14     The third party has not sought to adduce new evidence regarding this issue of likely Part 7 benefits payable in the future. At the same time, the third party has not attempted to show that there is a “match” between the benefits payable under Part 7 of the Regulations and the various amounts contained within the general awards for future care costs. The only information before me is that a total of $42,798.71 was paid out by the third party in the five years between the date of the accident and the date of the trial. The average yearly amount of $8,559.74 cannot be equally applied over the period of time between the accident and the trial as much of this total relates to one time charges not likely to be incurred in the future on a yearly basis.

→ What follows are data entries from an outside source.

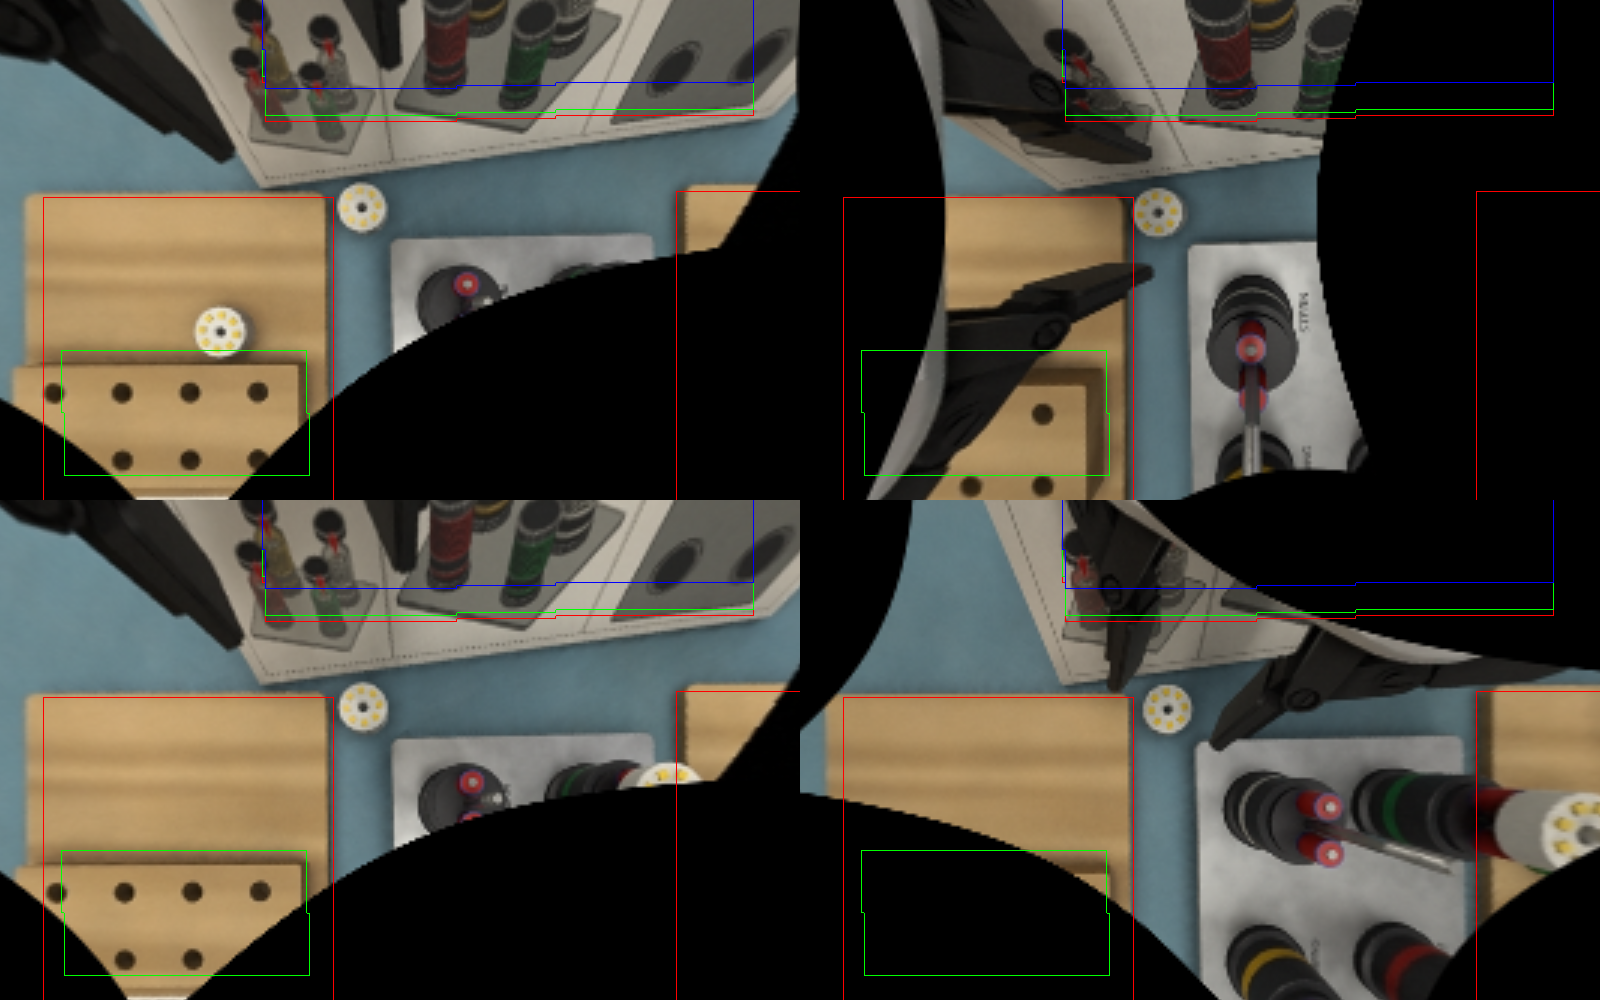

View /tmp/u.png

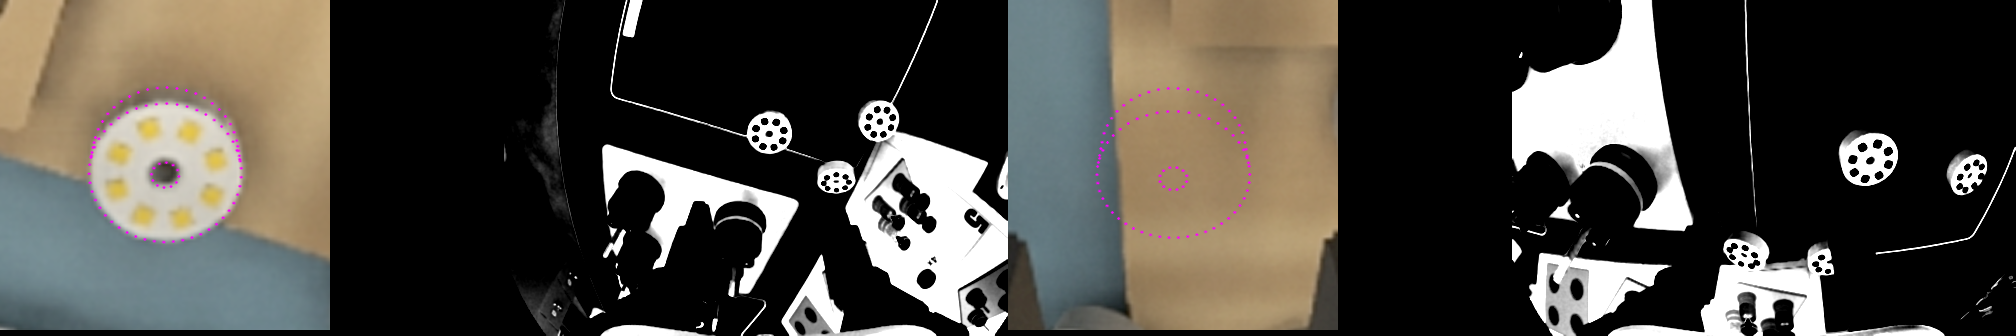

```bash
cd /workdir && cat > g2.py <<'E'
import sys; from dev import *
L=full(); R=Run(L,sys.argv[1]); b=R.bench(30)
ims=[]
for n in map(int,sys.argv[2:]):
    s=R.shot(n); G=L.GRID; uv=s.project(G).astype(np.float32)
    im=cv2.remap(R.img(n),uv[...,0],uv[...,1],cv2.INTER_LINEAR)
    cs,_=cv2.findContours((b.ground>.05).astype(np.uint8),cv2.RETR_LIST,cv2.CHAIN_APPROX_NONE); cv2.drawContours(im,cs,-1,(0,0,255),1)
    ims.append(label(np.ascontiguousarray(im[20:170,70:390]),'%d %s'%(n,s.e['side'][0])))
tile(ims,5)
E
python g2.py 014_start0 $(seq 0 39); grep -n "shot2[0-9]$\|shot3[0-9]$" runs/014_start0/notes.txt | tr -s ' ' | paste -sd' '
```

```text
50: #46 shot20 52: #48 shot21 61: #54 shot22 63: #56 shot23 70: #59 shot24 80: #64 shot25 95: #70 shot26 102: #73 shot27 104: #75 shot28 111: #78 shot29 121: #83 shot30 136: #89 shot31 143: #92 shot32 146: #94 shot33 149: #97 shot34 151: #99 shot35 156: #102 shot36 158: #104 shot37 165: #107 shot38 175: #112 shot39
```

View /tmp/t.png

15     Taking all of the matters noted above into account, I am satisfied that, on a balance of probabilities, the third party has only shown that no more than $1,500 per year for a maximum of five years will be made available by the third party to the plaintiff pursuant to her Part 7 entitlement as an insured. Accordingly, the current value of those sums should be subtracted from the $266,845 awarded.


16     If the Release is provided by the plaintiff to the third party, then there will be an order dismissing the application of the third party to subtract the sum of $107,201.29 from the award for future care costs and with costs to the plaintiff on a party and party (Scale 3) basis. If the Release is not provided by January 30, 1998, then the petitioner will be entitled to an order that the current value of $1,500 per year for five years will be subtracted from the $266,845 awarded. In view of the mixed success, both parties will bear their own costs if the Release is not provided.